Having completed these tasks, the travelers reunite in the grand plaza of the city, relate their observations, and go to a cafe for an aperitif. But first they link hands and dance in a circle. This dance is known as the "Happiness of the Famas."
When cronopios go on a trip, they find all the hotels are booked up, the trains have already left, and the taxis either won't pick them up or charge ridiculous prices. But the cronopios are not discouraged because they firmly believe that these things happen to everybody, and at bedtime they say to each other, "The beautiful city, o the beautiful city." And all night they dream that there are grand parties in the city and that they are invited. The next day they rise supremely content, and that's how the cronopios travel.
The esperanzas, sedentary things, have left off traveling among things and persons, and are like statues that you have to go to visit because they can't be bothered.
Protection of Memories
In order to protect their memories, the famas embalm them like this: after all a memory's identifying details are tabulated, they wrap it from head to foot in a black sheet and prop it up against the living room wall, with a little card that says "Our Trip to Quilmes" or "Frank Sinatra."

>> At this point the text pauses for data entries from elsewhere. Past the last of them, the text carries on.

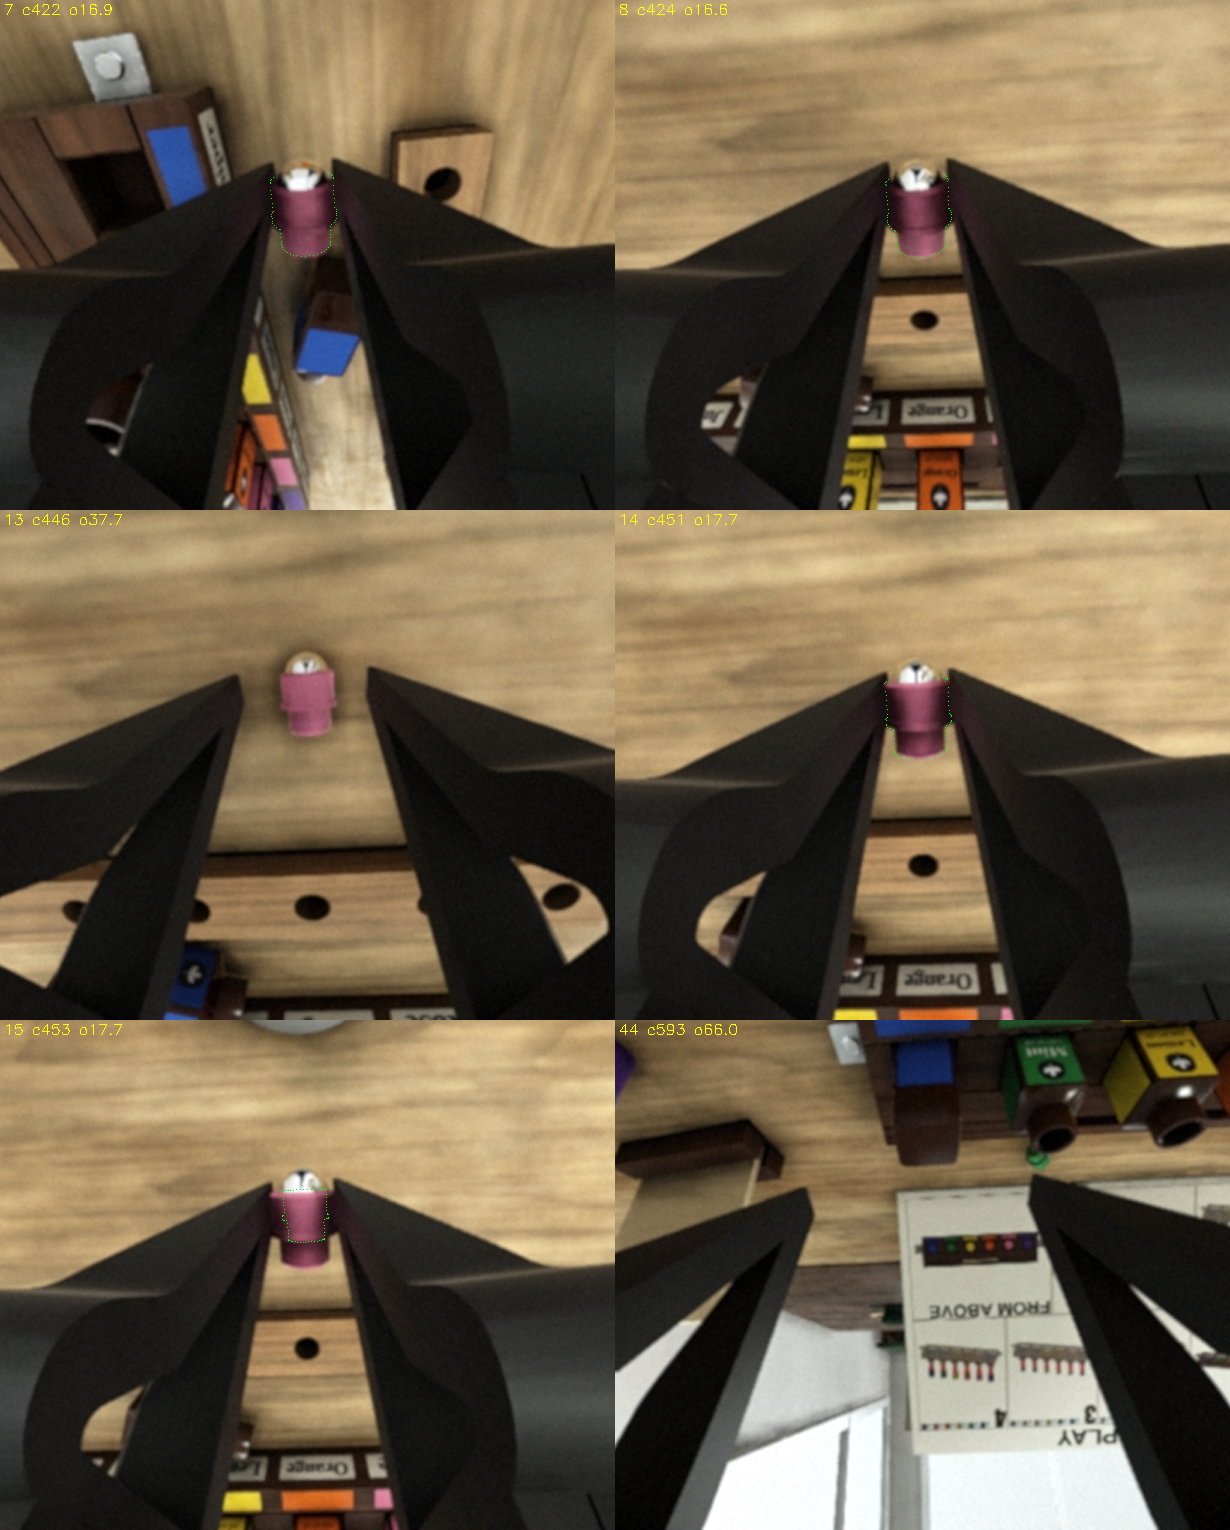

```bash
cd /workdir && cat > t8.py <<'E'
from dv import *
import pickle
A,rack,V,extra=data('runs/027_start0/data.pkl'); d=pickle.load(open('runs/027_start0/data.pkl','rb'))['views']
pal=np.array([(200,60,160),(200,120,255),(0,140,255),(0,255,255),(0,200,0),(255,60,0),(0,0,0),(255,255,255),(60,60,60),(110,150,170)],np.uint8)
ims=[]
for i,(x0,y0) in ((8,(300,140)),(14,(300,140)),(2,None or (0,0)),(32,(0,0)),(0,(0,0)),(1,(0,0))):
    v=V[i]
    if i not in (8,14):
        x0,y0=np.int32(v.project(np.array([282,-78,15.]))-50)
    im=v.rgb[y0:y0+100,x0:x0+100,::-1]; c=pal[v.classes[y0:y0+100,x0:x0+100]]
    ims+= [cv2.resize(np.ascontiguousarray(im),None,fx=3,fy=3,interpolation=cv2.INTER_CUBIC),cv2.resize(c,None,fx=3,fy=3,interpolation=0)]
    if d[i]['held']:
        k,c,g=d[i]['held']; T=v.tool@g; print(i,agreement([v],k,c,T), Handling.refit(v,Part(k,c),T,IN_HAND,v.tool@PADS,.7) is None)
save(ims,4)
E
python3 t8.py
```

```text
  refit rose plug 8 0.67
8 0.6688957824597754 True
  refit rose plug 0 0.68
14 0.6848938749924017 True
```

The cronopios, by contrast, those soft, disordered beings, let their memories roam free about the house, yelling happily, and the cronopios themselves wander between them. Whenever they pass one running by, they pet it softly and say, "Don't get in any trouble, now" or "Watch the stairs!" This is why the famas' houses are orderly and quiet, while the cronopios' houses are noisy and feature slamming doors. The neighbors are always complaining about the cronopios, and the famas nod their heads understandingly and then go to see if all their little labels are still in place.
Clocks
A fama had a large wall clock that he would wind every week WITH GREAT CARE. A cronopio passed by and, upon seeing the fama, started to laugh. Then he went home and invented the Artichoke-Clock, or Choke-Clock, though you may call it as you see fit.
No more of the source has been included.